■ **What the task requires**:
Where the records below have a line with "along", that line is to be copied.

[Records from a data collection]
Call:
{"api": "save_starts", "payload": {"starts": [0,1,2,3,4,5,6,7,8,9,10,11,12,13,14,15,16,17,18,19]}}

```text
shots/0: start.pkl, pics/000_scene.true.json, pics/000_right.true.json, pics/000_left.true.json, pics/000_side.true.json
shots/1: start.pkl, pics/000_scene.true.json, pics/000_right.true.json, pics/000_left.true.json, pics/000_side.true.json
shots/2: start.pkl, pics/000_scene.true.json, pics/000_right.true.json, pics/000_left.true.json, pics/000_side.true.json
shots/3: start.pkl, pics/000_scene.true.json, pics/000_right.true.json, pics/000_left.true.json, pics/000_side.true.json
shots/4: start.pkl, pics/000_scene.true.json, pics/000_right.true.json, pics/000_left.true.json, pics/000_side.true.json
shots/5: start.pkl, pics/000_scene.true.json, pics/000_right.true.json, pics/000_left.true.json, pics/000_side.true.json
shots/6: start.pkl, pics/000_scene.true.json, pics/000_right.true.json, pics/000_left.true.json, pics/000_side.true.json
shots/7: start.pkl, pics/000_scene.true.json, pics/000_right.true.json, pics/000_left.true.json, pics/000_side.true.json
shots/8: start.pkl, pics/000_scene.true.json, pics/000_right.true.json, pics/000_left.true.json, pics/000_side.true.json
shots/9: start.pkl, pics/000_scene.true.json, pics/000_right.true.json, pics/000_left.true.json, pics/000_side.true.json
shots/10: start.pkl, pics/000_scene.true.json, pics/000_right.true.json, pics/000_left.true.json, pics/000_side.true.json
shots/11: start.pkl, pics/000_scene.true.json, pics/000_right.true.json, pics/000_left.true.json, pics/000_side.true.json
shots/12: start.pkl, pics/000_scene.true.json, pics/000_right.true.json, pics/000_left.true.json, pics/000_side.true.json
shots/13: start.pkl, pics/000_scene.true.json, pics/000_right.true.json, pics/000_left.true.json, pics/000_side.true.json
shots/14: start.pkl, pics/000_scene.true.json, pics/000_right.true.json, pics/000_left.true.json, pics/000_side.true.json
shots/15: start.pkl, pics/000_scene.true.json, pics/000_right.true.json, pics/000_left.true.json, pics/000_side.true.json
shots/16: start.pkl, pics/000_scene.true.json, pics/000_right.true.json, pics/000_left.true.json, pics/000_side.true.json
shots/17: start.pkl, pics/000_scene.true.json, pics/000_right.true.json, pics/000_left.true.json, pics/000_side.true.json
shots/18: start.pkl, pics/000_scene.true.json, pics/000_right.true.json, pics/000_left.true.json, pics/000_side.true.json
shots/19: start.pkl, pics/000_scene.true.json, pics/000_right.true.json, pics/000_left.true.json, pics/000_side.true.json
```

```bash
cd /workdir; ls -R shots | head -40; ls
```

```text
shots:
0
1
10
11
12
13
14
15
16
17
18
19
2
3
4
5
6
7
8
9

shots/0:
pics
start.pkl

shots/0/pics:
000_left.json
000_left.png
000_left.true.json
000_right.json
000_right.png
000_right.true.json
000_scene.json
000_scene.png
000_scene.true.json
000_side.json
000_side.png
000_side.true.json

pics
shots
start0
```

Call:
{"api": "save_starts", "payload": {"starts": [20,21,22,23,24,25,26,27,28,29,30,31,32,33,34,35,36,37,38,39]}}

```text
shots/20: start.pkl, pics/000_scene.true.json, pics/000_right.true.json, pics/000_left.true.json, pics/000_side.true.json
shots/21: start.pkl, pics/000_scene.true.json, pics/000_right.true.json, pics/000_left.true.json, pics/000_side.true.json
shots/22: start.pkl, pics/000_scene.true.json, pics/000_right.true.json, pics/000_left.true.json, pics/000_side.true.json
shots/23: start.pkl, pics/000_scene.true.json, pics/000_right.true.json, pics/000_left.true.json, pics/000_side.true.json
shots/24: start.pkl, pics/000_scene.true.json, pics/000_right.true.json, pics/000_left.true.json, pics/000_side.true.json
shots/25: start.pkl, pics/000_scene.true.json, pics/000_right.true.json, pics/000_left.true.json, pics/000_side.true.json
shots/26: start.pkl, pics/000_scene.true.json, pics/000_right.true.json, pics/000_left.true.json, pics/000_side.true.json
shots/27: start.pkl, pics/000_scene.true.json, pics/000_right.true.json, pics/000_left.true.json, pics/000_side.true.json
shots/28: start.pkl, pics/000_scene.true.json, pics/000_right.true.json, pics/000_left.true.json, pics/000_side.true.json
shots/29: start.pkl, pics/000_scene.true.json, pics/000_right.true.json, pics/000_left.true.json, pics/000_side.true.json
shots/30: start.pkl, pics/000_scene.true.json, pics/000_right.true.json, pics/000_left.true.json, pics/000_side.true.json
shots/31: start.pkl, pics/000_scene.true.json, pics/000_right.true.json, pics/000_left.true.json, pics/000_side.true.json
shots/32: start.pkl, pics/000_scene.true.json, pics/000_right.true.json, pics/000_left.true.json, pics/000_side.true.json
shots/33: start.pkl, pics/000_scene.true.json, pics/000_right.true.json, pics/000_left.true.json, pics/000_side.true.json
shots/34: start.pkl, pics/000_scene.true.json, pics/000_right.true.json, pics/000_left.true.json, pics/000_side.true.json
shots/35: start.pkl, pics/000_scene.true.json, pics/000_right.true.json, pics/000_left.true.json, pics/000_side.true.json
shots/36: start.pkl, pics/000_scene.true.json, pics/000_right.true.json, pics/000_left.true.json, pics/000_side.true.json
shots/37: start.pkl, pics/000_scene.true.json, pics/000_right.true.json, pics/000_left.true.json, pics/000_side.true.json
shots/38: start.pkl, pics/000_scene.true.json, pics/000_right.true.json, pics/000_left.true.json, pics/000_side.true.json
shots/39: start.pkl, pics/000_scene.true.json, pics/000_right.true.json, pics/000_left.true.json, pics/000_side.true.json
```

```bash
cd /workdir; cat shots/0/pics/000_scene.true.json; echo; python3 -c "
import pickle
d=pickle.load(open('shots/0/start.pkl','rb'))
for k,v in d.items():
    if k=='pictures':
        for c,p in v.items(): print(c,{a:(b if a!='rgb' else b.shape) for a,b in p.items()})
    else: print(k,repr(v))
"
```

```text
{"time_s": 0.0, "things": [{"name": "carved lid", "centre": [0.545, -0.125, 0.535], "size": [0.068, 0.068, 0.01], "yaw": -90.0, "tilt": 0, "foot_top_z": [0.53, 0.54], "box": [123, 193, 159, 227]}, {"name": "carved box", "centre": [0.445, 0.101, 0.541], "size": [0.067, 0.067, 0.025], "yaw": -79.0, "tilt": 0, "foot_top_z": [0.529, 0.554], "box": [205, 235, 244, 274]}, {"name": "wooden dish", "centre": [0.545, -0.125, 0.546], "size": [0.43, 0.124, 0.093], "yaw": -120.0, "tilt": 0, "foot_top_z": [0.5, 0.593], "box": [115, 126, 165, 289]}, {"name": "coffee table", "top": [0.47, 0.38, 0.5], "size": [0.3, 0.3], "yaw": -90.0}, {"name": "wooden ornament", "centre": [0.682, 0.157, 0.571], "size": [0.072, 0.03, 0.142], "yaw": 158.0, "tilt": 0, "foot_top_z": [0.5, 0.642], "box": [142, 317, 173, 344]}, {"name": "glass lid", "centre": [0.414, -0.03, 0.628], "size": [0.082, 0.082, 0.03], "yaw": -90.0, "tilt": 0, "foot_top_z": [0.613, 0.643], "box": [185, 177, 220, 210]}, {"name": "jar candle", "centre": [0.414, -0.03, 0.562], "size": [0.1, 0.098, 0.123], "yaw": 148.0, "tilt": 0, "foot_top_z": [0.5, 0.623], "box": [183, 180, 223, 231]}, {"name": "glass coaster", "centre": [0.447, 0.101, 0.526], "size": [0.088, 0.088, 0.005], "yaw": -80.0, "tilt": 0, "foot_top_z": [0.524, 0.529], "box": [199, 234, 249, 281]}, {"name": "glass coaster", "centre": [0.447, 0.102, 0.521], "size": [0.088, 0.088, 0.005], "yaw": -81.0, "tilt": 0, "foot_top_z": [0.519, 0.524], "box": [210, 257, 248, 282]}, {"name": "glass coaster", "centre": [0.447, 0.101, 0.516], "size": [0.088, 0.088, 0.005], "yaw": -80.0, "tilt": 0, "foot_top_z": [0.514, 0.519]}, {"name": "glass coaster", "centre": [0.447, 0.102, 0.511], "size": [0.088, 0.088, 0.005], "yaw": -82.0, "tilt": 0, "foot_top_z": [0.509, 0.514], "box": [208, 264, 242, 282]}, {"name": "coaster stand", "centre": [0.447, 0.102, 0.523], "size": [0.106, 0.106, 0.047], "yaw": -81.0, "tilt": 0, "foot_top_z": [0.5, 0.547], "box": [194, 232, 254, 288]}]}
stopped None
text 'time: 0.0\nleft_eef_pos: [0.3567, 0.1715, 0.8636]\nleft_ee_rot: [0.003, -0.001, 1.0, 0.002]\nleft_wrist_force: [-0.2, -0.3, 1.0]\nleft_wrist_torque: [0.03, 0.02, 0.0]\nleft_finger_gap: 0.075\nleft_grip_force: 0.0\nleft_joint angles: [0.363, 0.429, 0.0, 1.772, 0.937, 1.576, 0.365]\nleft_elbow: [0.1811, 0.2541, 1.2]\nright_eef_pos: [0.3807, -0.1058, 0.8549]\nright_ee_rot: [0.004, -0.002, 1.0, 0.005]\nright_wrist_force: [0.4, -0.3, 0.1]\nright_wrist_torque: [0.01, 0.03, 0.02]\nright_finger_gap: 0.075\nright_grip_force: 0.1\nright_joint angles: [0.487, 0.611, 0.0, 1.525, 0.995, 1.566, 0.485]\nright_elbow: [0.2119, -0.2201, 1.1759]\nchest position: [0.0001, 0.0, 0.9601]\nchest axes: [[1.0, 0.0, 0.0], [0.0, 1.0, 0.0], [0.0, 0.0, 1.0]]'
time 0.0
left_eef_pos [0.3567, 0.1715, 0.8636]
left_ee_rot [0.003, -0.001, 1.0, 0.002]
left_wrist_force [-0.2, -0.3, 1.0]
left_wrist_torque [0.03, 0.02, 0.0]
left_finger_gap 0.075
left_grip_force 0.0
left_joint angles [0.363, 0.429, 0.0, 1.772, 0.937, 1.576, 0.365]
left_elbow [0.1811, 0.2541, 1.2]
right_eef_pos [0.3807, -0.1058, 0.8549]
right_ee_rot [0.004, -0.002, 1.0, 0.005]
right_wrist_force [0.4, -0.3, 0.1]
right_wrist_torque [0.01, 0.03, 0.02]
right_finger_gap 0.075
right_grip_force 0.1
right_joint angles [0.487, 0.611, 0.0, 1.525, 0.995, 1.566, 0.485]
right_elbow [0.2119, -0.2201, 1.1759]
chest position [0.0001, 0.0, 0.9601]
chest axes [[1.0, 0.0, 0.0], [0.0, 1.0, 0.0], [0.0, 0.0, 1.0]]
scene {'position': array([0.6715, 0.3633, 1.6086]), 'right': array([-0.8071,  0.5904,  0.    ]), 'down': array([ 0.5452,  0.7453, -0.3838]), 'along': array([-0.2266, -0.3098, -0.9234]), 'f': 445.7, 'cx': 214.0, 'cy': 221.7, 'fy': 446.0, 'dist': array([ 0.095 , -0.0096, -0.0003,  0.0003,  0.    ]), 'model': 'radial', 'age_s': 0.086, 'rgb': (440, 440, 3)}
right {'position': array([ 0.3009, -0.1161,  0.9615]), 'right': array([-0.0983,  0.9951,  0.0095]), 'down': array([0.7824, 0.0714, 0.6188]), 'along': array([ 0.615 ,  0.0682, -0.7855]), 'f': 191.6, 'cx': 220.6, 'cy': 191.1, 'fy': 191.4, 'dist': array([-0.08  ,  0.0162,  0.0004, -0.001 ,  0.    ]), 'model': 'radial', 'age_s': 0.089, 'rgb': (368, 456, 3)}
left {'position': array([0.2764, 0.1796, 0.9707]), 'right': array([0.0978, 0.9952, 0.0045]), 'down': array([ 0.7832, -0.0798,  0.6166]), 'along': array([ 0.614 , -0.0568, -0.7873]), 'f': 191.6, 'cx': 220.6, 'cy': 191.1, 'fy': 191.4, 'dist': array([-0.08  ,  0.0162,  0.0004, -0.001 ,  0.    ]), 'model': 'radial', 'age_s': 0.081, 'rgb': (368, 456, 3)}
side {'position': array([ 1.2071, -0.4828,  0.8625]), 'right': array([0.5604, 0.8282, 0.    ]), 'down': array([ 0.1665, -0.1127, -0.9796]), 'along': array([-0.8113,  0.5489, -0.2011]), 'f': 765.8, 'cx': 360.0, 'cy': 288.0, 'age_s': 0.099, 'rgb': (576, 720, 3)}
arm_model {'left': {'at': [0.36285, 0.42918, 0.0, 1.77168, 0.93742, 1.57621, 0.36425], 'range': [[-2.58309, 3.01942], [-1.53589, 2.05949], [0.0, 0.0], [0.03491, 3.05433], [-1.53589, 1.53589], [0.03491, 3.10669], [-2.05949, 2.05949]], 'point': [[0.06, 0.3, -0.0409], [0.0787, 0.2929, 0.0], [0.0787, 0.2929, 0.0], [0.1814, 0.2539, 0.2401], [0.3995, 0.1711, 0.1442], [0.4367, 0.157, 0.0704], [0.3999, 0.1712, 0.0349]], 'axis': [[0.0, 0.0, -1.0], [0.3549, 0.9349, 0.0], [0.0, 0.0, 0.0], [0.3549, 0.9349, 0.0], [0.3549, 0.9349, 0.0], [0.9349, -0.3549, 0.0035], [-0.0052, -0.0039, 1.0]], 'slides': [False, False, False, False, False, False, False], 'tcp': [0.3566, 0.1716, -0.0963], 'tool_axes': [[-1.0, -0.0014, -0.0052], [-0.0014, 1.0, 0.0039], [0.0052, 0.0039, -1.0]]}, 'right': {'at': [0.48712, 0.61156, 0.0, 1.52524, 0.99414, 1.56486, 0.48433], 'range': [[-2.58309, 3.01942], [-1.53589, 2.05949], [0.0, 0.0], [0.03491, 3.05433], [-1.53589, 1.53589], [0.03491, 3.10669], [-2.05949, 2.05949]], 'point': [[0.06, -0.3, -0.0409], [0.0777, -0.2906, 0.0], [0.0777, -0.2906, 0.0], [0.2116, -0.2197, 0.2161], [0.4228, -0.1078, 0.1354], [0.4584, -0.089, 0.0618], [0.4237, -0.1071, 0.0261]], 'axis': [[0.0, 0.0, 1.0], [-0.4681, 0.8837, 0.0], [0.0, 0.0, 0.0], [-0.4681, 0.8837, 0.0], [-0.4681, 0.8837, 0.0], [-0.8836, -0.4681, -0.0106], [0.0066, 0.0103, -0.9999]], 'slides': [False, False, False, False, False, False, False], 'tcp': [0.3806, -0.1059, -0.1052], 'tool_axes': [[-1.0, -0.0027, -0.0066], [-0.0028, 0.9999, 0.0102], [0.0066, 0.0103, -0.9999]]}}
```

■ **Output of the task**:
scene {'position': array([0.6715, 0.3633, 1.6086]), 'right': array([-0.8071,  0.5904,  0.    ]), 'down': array([ 0.5452,  0.7453, -0.3838]), 'along': array([-0.2266, -0.3098, -0.9234]), 'f': 445.7, 'cx': 214.0, 'cy': 221.7, 'fy': 446.0, 'dist': array([ 0.095 , -0.0096, -0.0003,  0.0003,  0.    ]), 'model': 'radial', 'age_s': 0.086, 'rgb': (440, 440, 3)}
right {'position': array([ 0.3009, -0.1161,  0.9615]), 'right': array([-0.0983,  0.9951,  0.0095]), 'down': array([0.7824, 0.0714, 0.6188]), 'along': array([ 0.615 ,  0.0682, -0.7855]), 'f': 191.6, 'cx': 220.6, 'cy': 191.1, 'fy': 191.4, 'dist': array([-0.08  ,  0.0162,  0.0004, -0.001 ,  0.    ]), 'model': 'radial', 'age_s': 0.089, 'rgb': (368, 456, 3)}
left {'position': array([0.2764, 0.1796, 0.9707]), 'right': array([0.0978, 0.9952, 0.0045]), 'down': array([ 0.7832, -0.0798,  0.6166]), 'along': array([ 0.614 , -0.0568, -0.7873]), 'f': 191.6, 'cx': 220.6, 'cy': 191.1, 'fy': 191.4, 'dist': array([-0.08  ,  0.0162,  0.0004, -0.001 ,  0.    ]), 'model': 'radial', 'age_s': 0.081, 'rgb': (368, 456, 3)}
side {'position': array([ 1.2071, -0.4828,  0.8625]), 'right': array([0.5604, 0.8282, 0.    ]), 'down': array([ 0.1665, -0.1127, -0.9796]), 'along': array([-0.8113,  0.5489, -0.2011]), 'f': 765.8, 'cx': 360.0, 'cy': 288.0, 'age_s': 0.099, 'rgb': (576, 720, 3)}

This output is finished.